朝鮮はなぜミサイル試射を公表するのか


戦争抑止力強化の透明性

「戦争抑止」を目的として進められる朝鮮の戦略戦術兵器システムの開発生産には一つの特徴がある。「透明性」である。

各種ミサイルを試射する際にも朝鮮中央通信などの国営メディアを通じて発射場面の映像と兵器の技術的諸元・特性を公開し、その自衛的目的に対しても再三強調してきた。

朝鮮で「飛翔体」が発射されると、関係国では偵察衛星と地上レーダー、イージス艦を動員してその軌道を必死に追跡する。

メディアは当局から提供される断片的な情報に基づき様々な「分析」と「解説」を提示する。

その後、朝鮮のメディア発表を通じて事実が確認される。

このパターンが繰り返されてきた。

国防科学院が行った極超音速ミサイル試射(朝鮮中央通信=朝鮮通信)

最近は、最先端兵器として中国・ロシア・米国で開発競争が繰り広げられている極超音速ミサイルの試射(5,11日)だけでなく、鉄道機動ミサイル連隊の検閲射撃訓練のような人民軍の通常訓練(14日)、さらには既に生産装備されている戦術誘導弾を選択的にテストし、兵器システムの正確性を検証する検収射撃試験(17日)まで国営通信社の報道を通じて公開された。

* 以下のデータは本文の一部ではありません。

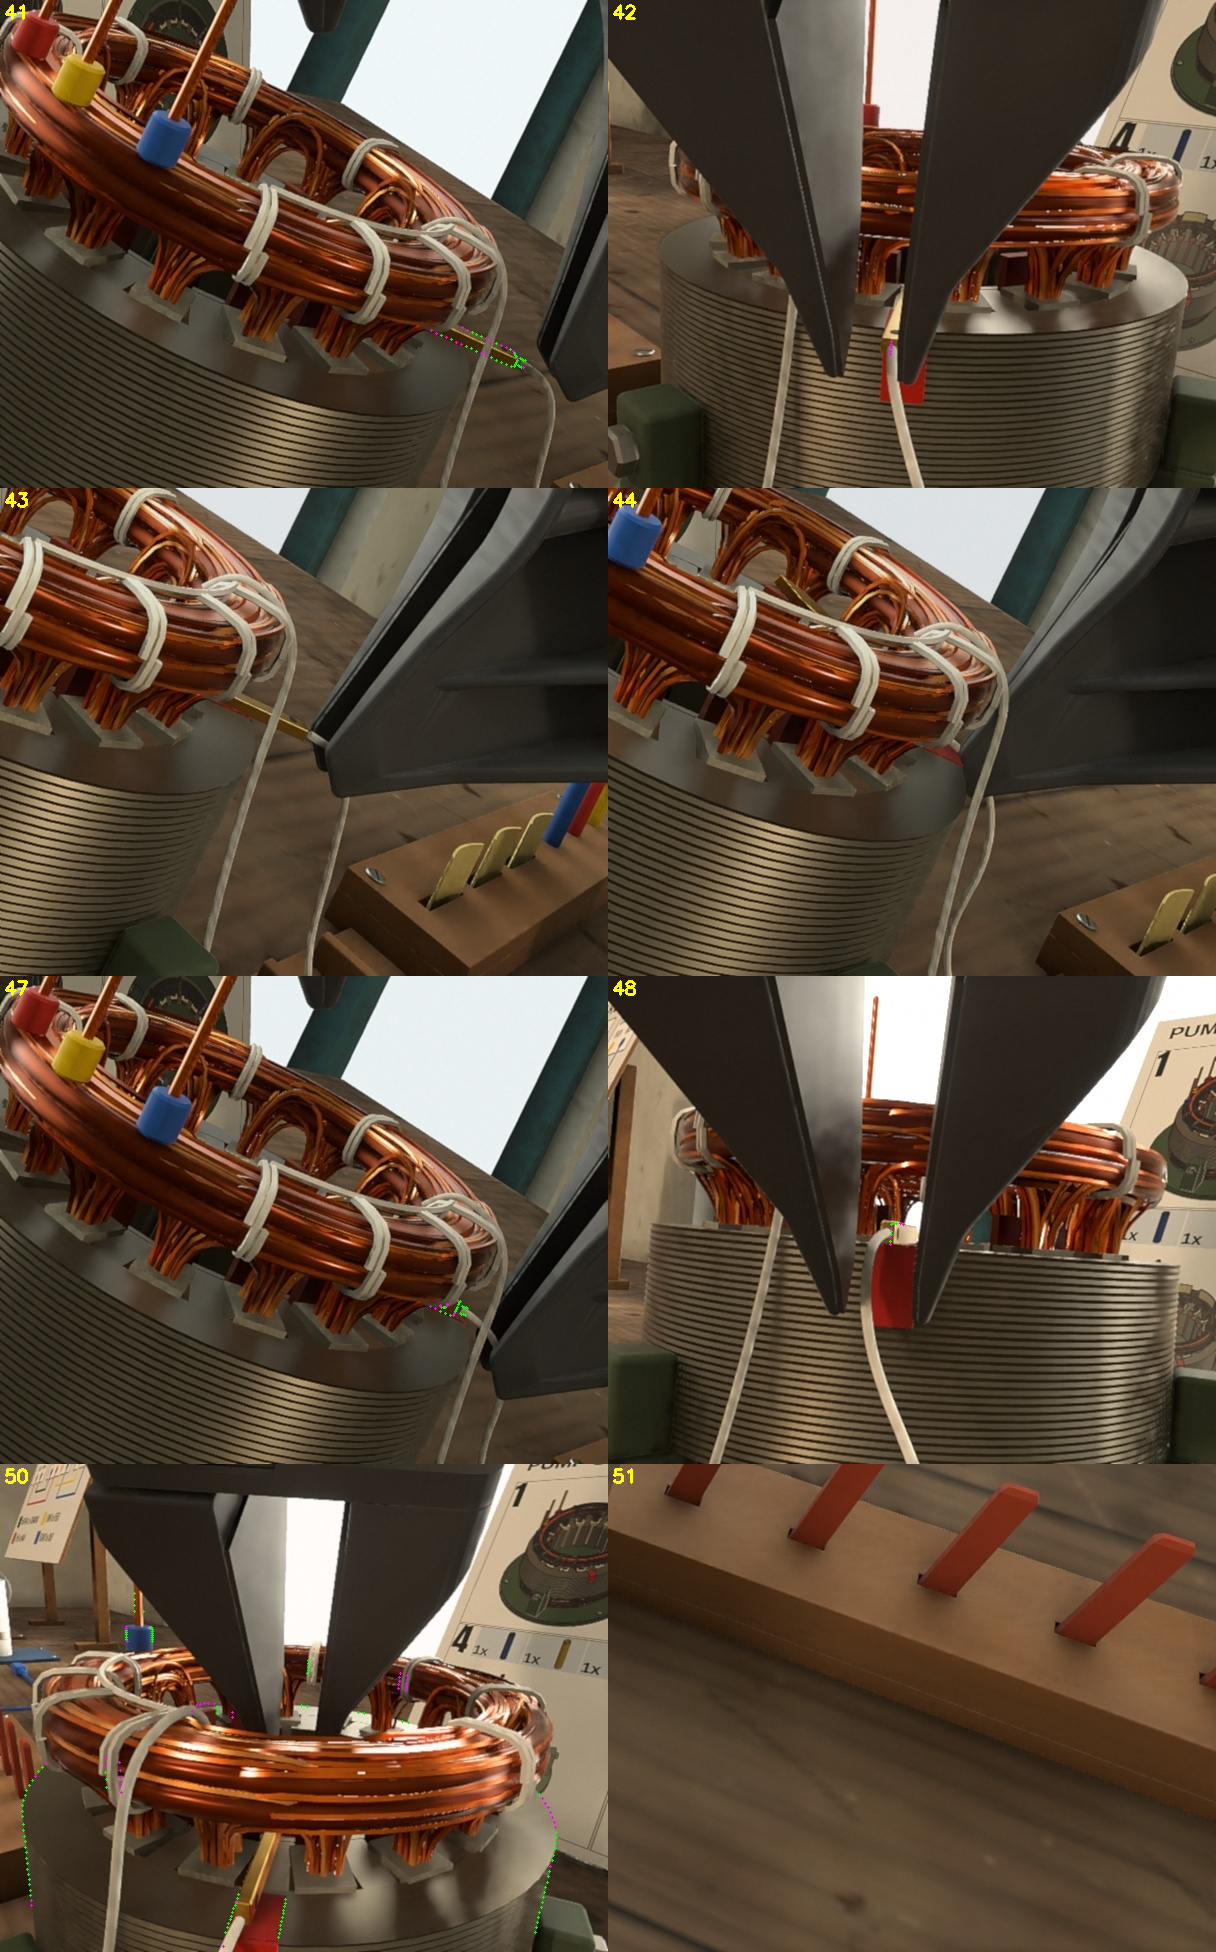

14日に行われた鉄道機動ミサイル連隊の検閲射撃訓練(朝鮮中央通信=朝鮮通信)

 

「透明性」は現実的な思考の基礎となる。朝鮮の敵対勢力は長い間、主観と憶測に基づく「北威脅論」、「北挑発説」を煽り、自らの対決政策を合理化してきた。

しかし相手をあるがままに直視し認識することが正しい判断の前提であり、問​​題解決の出発点である。軍事問題における誤った判断は取り返しのつかない災いを招きかねない。

戦術誘導弾検収射撃試験が行われた。(朝鮮中央通信=朝鮮通信)

朝鮮は戦争を望まないので、それを抑える力の実体を隠さない。それは誰を狙ったり、誰かの関心を引くためのアピールではない。

国防力強化の「透明性」にこだわる理由は簡単明瞭だ。朝鮮はむやみに軍事攻撃を仕掛けてはならない国である、ということを戦争挑発者たちが知るようになれば十分なのだ。